CHEOPS est une mission conjointe de la Suisse et de l’Agence Spatiale Européenne (ESA), sous la direction de l’Université de Berne (UNIBE) en collaboration avec l’Université de Genève (UNIGE). Depuis son lancement en décembre 2019, les mesures extrêmement précises de CHEOPS ont contribué à de nombreuses découvertes clés dans le domaine des exoplanètes.
Les membres du PRN PlanetS Dr. Solène Ulmer-Moll, post-doctorante au Département d’astronomie de la Faculté des sciences de l’UNIGE et au sein de la Division de la recherche spatiale et des sciences planétaires de l’Institut de physique de l’UNIBE, et Dr. Hugh Osborn, post-doctorant au sein de la Division de la recherche spatiale et des sciences planétaires de l’Institut de physique de l’UNIBE, ont exploité la synergie unique de CHEOPS avec le satellite TESS de la NASA afin de détecter une série d’exoplanètes jusque-là insaisissables.
Ces planètes, nommées respectivement TOI 5678 b et HIP 9618 c, ont une taille proche de celle de Neptune avec des rayons de 4,9 et 3,4 fois celui de la Terre. Les articles scientifiques ont été publiés respectivement dans les journaux Astronomy & Astrophysics et Monthly Notices of the Royal Astronomical Society. Dans ces mêmes journaux, deux autres membres de l’équipe internationale, Dr. Amy Tuson de l’Université de Cambridge (Royaume-Uni) et Dr. Zoltán Garai de l’Institut d’Astronomie de l’Académie des Sciences de Slovaquie, ont utilisé la même technique afin d’identifier deux autres planètes similaires dans d’autres systèmes planétaires.
La synergie de deux satellites
Le satellite CHEOPS observe la luminosité des étoiles afin de capter une très légère baisse lorsque, de notre point de vue, une planète en orbite autour d’une étoile passe devant celle-ci. En cherchant ces baisses de luminosité, appelées «transits», les scientifiques ont pu découvrir la majorité des milliers d’exoplanètes connues en orbite autour d’autres étoiles que le Soleil.

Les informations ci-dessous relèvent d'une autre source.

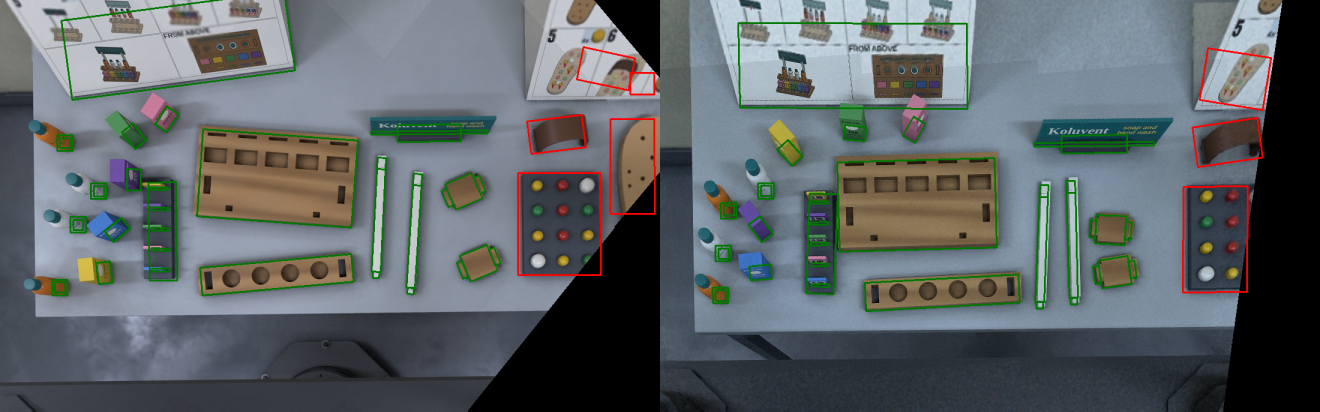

«Le satellite TESS de la NASA excelle dans la détection des transits d’exoplanètes, même pour les petites planètes qui sont bien plus complexes à trouver. Cela dit, TESS change de champ d’observation tous les 27 jours afin de couvrir rapidement la majorité du ciel, ce qui empêche de trouver des planètes avec des périodes orbitales plus longues», explique Hugh Osborn. Malgré tout, le satellite TESS avait pu détecter des transits isolés autour des étoiles TOI 6578 et HIP 9618. En scrutant à nouveau le même champ deux ans plus tard, TESS a pu observer des transits semblables autour des mêmes étoiles. En dépit de ces observations, il n’était toujours pas possible de conclure sans équivoque à la présence de planètes autour de ces étoiles étant donné que les informations disponibles étaient incomplètes.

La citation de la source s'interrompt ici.